Spatiotemporal Patterns of Cloud Water Resources in Response to Complex Terrain in the North China Region

Based on a cloud water resources (CWR) diagnostic dataset with a 1° × 1° resolution over China from 2000 to 2019, this study systematically analyzes the spatiotemporal patterns of CWR in the complex terrain of the North China Region.
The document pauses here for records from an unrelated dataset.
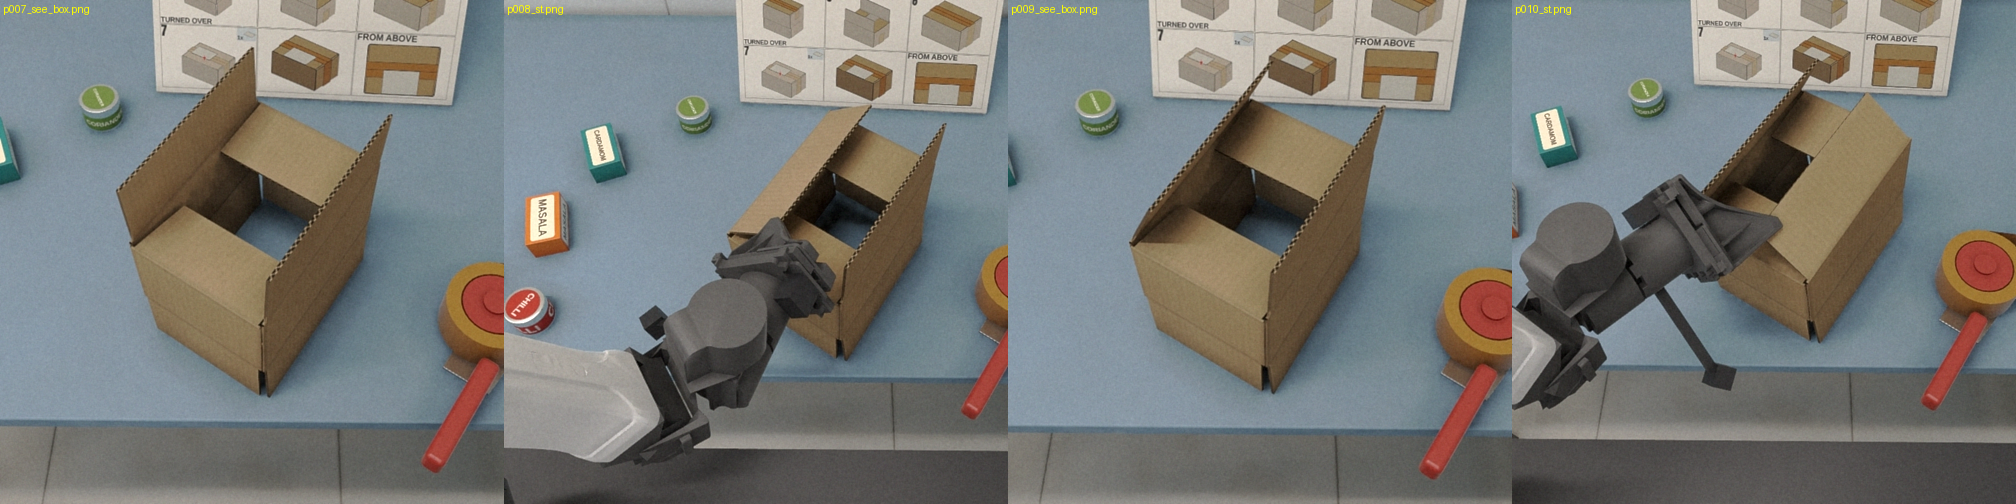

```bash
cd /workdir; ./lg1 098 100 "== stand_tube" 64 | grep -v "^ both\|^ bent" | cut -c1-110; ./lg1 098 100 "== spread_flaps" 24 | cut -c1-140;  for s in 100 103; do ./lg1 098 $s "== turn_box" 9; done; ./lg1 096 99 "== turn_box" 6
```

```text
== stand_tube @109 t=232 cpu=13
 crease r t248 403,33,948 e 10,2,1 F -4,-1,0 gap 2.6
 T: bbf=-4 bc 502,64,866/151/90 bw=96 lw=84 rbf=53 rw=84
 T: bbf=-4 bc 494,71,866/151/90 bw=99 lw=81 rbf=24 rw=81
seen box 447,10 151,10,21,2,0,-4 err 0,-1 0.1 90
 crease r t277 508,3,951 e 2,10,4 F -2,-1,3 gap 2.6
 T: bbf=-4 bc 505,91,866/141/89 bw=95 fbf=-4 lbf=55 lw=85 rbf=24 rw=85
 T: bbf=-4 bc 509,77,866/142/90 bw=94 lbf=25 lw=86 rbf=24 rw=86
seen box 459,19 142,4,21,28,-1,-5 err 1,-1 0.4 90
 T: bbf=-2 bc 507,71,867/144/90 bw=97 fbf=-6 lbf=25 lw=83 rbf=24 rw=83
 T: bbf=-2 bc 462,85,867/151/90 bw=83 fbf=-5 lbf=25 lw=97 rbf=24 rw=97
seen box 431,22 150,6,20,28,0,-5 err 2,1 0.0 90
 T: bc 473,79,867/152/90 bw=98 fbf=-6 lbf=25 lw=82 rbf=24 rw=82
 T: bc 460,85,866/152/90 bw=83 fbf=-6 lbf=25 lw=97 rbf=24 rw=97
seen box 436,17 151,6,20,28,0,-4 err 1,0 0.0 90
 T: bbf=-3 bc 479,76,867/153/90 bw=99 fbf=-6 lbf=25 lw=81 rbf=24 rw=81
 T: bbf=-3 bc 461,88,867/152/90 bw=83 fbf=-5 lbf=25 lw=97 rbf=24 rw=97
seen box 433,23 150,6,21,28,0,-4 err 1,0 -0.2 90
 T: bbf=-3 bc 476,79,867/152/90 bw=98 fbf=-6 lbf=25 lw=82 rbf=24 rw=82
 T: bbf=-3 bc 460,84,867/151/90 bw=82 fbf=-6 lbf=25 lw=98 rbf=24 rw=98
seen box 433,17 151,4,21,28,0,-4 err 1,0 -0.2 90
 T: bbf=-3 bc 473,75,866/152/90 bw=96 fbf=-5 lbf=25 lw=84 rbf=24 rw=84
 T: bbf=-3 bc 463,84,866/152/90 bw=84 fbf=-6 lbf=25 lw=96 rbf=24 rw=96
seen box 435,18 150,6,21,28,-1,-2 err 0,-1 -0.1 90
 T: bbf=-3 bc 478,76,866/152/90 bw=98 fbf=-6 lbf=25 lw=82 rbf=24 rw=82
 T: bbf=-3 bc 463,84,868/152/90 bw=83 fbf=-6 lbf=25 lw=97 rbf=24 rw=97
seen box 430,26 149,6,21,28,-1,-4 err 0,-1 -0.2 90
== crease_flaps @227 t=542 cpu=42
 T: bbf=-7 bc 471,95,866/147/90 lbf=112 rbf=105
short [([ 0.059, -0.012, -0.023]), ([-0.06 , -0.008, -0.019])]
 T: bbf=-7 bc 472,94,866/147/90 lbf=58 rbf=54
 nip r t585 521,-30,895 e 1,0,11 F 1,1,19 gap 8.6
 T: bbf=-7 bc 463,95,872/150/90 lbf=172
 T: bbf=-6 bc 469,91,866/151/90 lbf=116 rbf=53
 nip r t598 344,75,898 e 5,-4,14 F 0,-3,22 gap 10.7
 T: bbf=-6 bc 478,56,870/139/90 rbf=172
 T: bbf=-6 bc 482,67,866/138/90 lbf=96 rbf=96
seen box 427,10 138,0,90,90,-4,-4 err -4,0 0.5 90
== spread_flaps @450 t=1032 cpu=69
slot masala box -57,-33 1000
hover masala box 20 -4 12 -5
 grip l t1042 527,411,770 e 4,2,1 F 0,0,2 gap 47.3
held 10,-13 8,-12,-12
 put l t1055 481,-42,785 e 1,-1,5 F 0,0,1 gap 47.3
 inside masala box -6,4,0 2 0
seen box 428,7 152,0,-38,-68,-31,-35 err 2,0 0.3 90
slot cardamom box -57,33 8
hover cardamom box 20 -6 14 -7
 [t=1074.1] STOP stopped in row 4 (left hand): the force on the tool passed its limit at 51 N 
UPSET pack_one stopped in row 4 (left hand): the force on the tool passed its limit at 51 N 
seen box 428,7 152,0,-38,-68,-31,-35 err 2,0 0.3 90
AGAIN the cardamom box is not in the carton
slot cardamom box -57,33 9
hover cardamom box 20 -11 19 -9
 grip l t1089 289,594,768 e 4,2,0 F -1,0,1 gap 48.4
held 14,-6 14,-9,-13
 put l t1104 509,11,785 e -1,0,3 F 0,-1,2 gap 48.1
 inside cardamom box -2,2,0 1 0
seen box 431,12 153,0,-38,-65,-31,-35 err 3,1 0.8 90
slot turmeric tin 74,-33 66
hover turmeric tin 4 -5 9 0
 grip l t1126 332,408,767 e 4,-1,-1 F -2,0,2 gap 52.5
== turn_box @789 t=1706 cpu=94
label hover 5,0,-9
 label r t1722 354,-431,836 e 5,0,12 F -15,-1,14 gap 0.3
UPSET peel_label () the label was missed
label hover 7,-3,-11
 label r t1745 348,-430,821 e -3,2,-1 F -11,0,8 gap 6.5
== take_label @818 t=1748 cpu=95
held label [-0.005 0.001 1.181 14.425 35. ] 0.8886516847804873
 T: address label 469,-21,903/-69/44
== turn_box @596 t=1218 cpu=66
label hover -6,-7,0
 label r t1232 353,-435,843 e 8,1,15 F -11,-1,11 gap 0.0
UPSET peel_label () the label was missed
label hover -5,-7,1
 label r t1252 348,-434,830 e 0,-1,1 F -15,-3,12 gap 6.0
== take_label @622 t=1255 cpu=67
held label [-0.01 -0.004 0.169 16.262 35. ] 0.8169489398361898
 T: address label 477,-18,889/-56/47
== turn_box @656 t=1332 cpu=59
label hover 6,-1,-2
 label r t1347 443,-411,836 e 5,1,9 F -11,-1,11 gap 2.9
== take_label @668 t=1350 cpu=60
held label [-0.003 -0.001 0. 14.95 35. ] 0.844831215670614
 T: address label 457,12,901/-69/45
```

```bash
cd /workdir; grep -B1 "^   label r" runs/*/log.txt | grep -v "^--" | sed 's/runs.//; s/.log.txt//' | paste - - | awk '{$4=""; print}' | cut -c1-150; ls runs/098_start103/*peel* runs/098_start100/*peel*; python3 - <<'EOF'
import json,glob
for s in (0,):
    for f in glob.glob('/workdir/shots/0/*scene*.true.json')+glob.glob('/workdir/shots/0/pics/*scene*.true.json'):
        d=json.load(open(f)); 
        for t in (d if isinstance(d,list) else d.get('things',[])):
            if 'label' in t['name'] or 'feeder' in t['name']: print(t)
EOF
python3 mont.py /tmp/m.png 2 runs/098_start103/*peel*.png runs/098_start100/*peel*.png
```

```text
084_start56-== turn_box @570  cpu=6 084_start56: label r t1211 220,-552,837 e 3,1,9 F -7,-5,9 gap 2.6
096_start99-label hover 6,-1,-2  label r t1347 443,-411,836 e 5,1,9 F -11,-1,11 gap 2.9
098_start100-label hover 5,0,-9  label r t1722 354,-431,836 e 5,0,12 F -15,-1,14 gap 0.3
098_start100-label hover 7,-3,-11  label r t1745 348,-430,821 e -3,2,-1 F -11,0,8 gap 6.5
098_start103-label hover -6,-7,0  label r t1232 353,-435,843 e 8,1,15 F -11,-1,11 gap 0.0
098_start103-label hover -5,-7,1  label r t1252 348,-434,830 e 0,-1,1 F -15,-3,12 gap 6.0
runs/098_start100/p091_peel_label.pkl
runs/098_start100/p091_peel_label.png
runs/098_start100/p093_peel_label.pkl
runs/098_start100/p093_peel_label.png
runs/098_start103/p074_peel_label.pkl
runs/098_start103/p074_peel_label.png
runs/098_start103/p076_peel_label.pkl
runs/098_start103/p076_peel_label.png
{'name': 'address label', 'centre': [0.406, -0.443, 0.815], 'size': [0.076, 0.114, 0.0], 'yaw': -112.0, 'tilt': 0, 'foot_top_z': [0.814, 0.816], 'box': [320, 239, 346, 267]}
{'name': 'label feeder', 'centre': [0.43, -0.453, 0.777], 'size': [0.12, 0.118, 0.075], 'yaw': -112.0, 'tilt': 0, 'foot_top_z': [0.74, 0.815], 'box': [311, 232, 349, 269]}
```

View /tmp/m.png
The results indicate the following: (1) CWR-related physical quantities exhibit significant seasonal differences, with most being highest in summer and lowest in winter; water vapor convergence is strongest in summer and weakest in autumn, while hydrometeor convergence is smallest in summer and largest in winter; and the water surplus (precipitation minus evaporation) is minimal and negative in spring, indicating severe spring drought. (2) At the annual scale, precipitation is highly correlated with cloud condensation (r > 0.99), and CWR variation is primarily controlled by hydrometeor influx (r > 0.99). (3) The regional annual CWR and precipitation increase at rates of 34.8 mm/10 years and 49.2 mm/10 years, respectively, but exhibit seasonal asynchrony—CWR increases in all four seasons, while precipitation shows a slight decreasing trend in winter. (4) Spatially, CWR show a pattern of “more in the south and north, less in the central region; more in the east, less in the west,” with significant increases in the central–southern parts (southern Shanxi and Hebei, Beijing, and Tianjin). (5) Empirical orthogonal function (EOF) analysis reveals two dominant modes of CWR anomalies: a “region-wide consistent pattern” and a “north–south out-of-phase dipole pattern,” the latter being related to terrain-induced differences in water vapor transport and uplift condensation. The results statistically elucidate the distribution patterns of CWR under the influence of complex topography in NCR, providing a scientific reference for the development and utilization of regional CWR.